Now, five years later, St. Albert is poised to embark on another project that seems filled with promise, but is likely to end up with taxpayers left holding the bag. I refer, of course, to the proposal now before Council that the City spend $500,000 of our money, plus administrative salaries and overhead, in studying whether it’s feasible to build a Light Rail Terminal (LRT) line in St. Albert, connecting to Edmonton’s planned LRT station at Campbell Road and 153rd Avenue.

The St. Albert Taxpayers Association considers this proposal to be excessive and premature. Our members are almost unanimous in opposing this proposal – the split comes on why we’re opposed to the LRT study. Some of us think the proposal is a bad idea based on studying the limited information we’ve been able to glean from Edmonton Transit. Edmonton Transit’s best guess is that the Campbell Road LRT extension is at least 20 years away. Any planning and study we do in 2013 would be entirely pointless and out of date 20 years from now.

Other members are aghast at the way the cost of running seven kilometres of track close to Highway 2 through St. Albert has been “guesstimated.” Edmonton has reported that its costs of building through commercial neighbourhoods has been upwards of $100 million per kilometre. And that doesn’t even include the cost of building bridges and overcoming steep grades, both of which would be necessary if the LRT were built through St. Albert.

Paying that cost would easily bankrupt St. Albert! Coun. Len Bracko objected to the Association’s claims at St. Albert City Council’s meeting on February 25, as you can see here (http://www.pbtech.org/clients/stalbert/stalbertcc02252013.html)
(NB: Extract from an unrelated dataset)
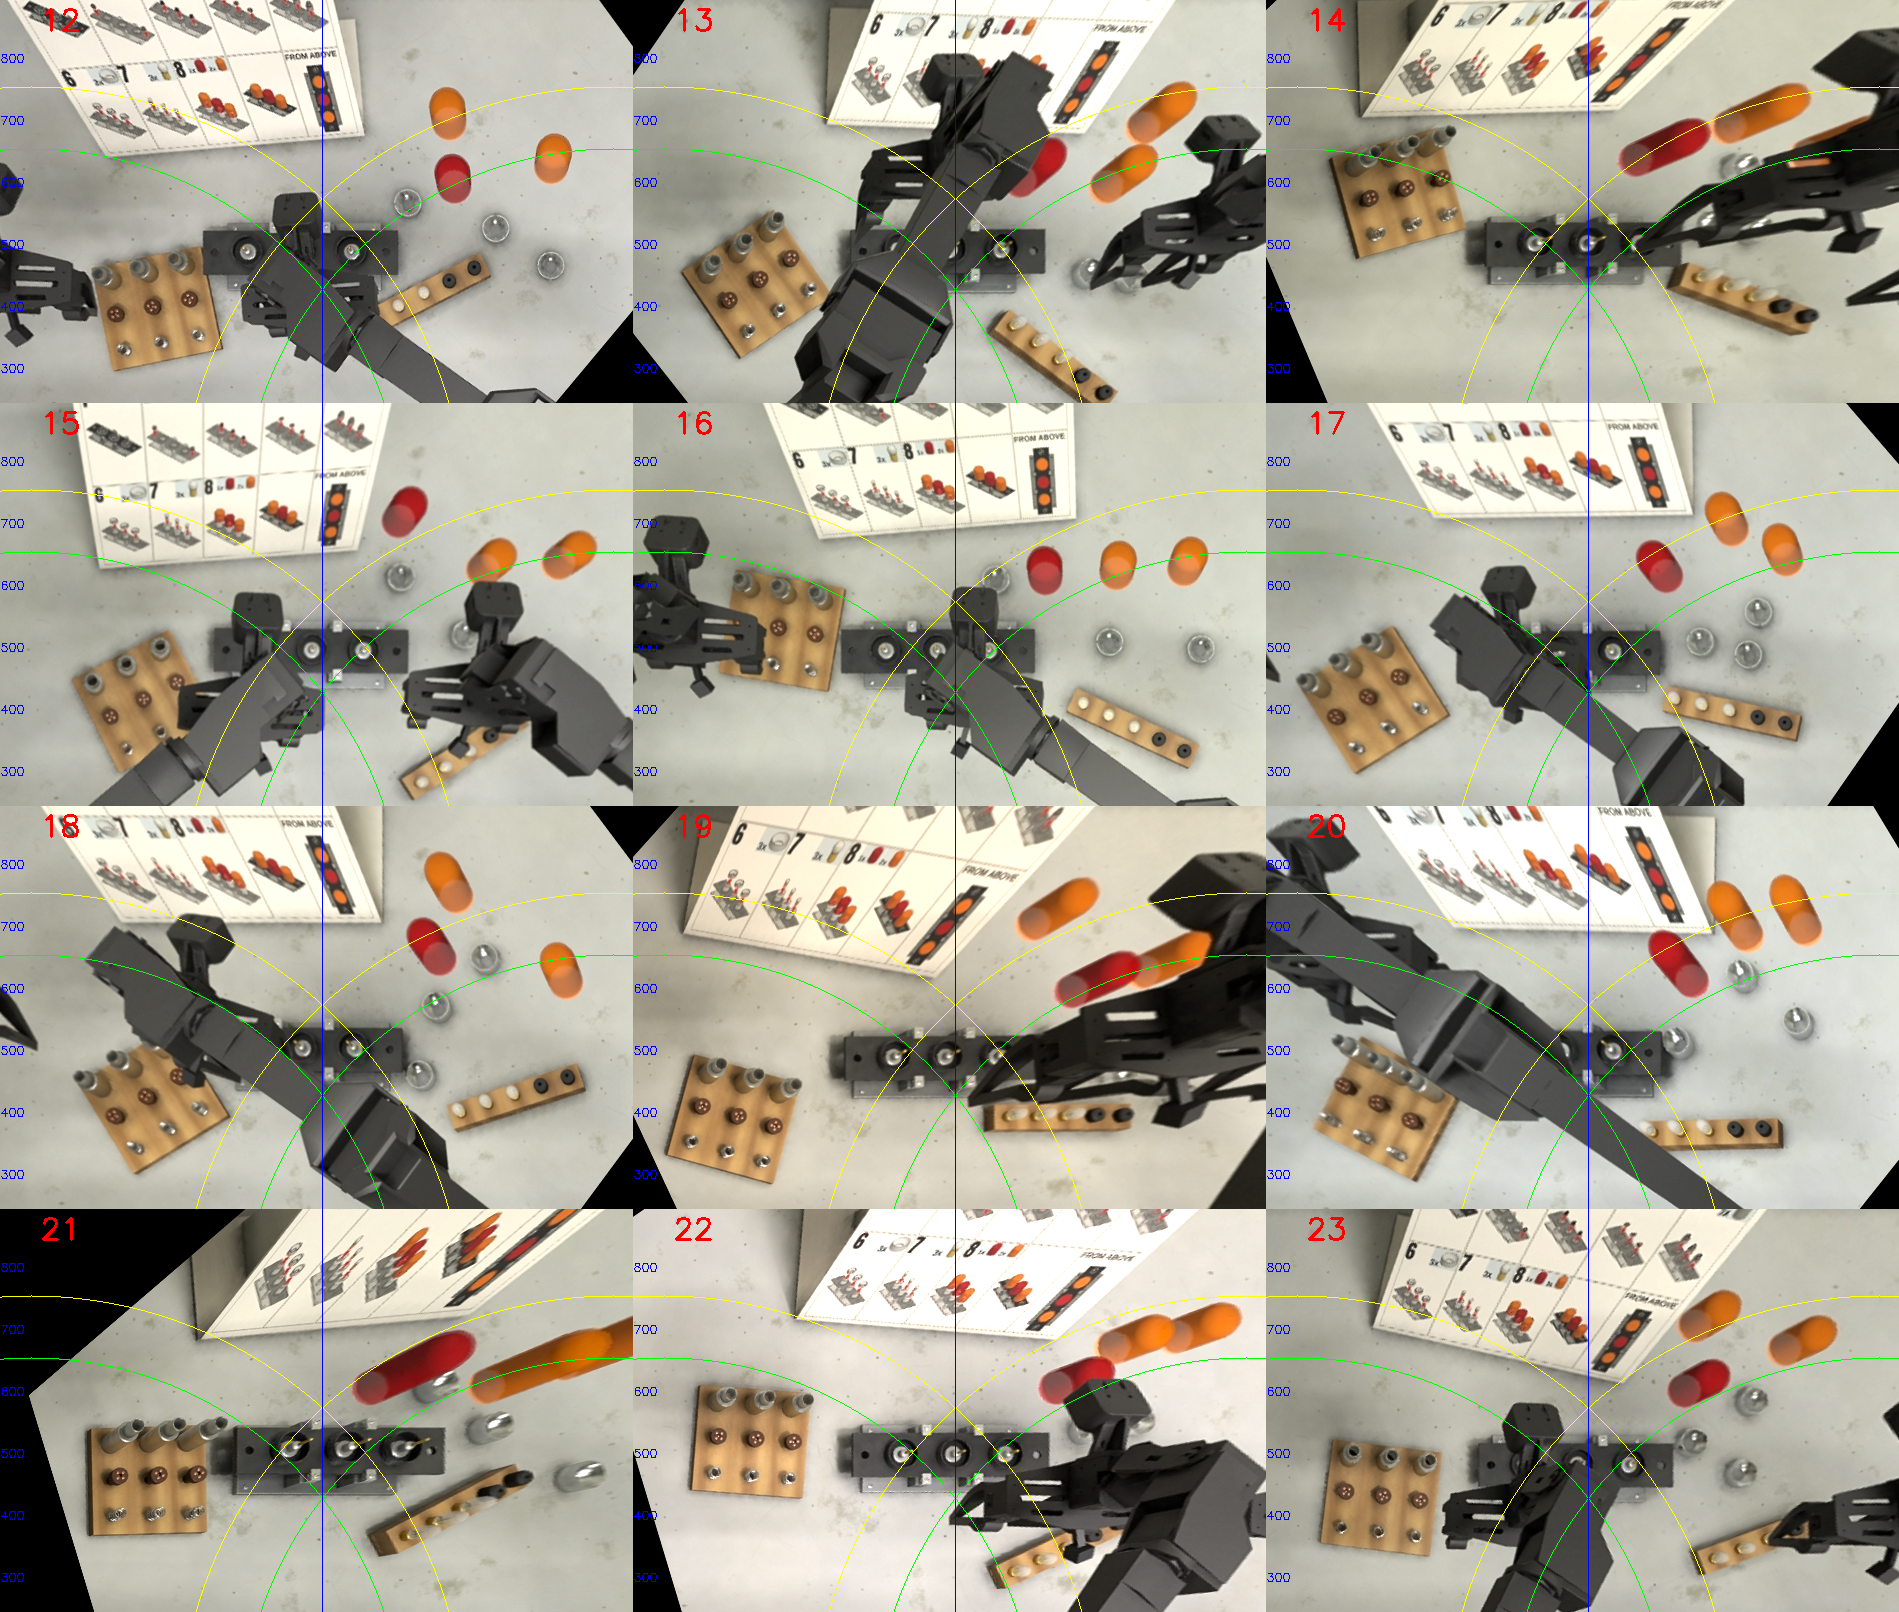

Coun. Bracko claims that the LRT is buildable to St. Albert within 10 years. He also said that, with federal and provincial grants, St. Albert’s cost would only be about $100 million. He says that this wouldn’t bankrupt St. Albert, and he’s right.

That said, what Coun. Bracko didn’t say is just as significant. Mayor Nolan Crouse says it’s much more likely that the LRT will come to St. Albert within 30 to 50 years. Not to mention that the federal and provincial governments are facing large deficits and trying to balance their books. It’s extremely unlikely they’ll be dispensing grants any time soon. We think Coun. Bracko’s expectations of getting an LRT subsidy approaching $1 billion for our little city are a pipe dream, at best.

For all these reasons, Coun. Bracko’s proposal of spending $500,000 of taxpayer money on an LRT study is, in our view, completely unfeasible. As Ross Perot was known to say: “That dog don’t hunt!”